File Size & Quality: The Numbers Don't Lie

To cut through marketing claims and tribal debates, let's look at standardized benchmarks. The following data aggregates results from the AVIF vs WebP comparison suite maintained by Netflix's encoding team and independent tests run on the Kodak and CLIC image datasets — both industry standards for evaluating image compression algorithms.

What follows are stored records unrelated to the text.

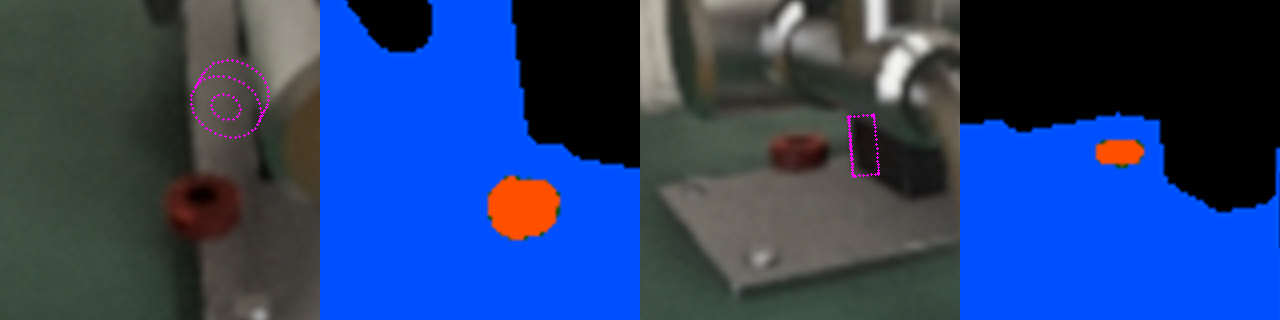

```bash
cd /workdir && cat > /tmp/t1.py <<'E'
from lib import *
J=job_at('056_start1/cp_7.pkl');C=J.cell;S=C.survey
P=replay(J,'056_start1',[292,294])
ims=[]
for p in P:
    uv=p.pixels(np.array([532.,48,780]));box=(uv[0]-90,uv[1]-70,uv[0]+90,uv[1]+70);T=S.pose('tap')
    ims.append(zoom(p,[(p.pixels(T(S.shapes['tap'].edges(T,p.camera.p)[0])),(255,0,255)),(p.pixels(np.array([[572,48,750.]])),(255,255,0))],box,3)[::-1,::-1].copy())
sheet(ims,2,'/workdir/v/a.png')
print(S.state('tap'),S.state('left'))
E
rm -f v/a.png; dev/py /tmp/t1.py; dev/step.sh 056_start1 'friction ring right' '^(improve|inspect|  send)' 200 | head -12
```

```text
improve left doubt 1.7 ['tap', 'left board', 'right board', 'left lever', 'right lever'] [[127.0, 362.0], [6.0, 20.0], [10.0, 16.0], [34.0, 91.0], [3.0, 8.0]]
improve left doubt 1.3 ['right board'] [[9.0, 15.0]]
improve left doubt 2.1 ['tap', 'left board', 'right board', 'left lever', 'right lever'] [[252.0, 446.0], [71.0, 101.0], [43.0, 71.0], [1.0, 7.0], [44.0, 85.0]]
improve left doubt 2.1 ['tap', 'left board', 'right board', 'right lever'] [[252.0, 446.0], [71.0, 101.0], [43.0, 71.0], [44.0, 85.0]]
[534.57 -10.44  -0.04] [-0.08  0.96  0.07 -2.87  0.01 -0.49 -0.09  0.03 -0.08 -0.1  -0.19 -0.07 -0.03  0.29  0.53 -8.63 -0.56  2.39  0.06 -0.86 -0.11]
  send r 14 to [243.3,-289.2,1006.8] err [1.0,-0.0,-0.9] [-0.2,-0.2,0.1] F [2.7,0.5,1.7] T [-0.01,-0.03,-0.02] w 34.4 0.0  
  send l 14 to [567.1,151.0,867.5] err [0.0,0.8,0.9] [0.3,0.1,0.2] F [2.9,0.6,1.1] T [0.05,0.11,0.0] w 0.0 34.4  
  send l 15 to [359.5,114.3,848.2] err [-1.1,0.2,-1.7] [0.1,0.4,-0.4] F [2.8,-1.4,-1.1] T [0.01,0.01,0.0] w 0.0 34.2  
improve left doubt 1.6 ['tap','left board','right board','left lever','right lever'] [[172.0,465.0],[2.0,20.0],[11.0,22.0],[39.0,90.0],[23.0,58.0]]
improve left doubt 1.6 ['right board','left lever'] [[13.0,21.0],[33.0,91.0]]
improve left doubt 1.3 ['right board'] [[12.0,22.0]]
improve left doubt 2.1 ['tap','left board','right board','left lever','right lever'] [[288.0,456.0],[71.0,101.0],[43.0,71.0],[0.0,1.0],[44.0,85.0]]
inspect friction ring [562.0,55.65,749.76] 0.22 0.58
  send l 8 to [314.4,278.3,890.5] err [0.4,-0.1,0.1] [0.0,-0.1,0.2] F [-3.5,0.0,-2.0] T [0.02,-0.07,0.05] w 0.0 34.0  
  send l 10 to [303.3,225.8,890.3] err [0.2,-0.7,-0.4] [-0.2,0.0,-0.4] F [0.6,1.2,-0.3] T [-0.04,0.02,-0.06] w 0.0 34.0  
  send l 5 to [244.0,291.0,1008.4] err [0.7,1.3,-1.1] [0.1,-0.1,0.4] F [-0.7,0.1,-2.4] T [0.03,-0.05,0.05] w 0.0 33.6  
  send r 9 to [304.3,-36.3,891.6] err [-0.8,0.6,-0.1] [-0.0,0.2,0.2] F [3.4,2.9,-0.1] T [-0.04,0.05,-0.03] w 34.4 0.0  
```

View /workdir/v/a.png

Lossy Compression: WebP vs AVIF at Quality Level 80

At a quality setting of 80 (on a 0-100 scale for both encoders), tested across 24 representative photographs including landscapes, portraits, product shots, and UI screenshots:

  • AVIF file sizes averaged 28-38% smaller than WebP at the same SSIM (Structural Similarity Index) score of approximately 0.95. For a typical 1080p photograph (~800KB as JPEG), that translates to roughly 280KB for WebP but only 190KB for AVIF — a 90KB savings per image.
  • At very low bitrates (quality 30-50), AVIF's advantage widens dramatically. AVIF preserves smooth gradients and avoids the blocky artifacts that plague both JPEG and WebP at extreme compression levels. This makes AVIF particularly valuable for hero images and full-width banners where high compression can ruin the visual impact.
  • Color banding — that ugly stair-step effect in blue skies and dark gradients — is nearly eliminated in AVIF at all quality levels. WebP shows visible banding below quality 60, while AVIF maintains smooth transitions down to quality 40. For photographic portfolios and e-commerce product images where color accuracy matters, this alone is a compelling reason to choose AVIF.
  • Sharpness and detail retention are roughly equivalent between WebP and AVIF at quality 70 and above. Both formats use chroma subsampling (4:2:0 by default), which slightly softens red-blue edges but preserves luminance detail. For most photographs, the difference is imperceptible without pixel-peeping.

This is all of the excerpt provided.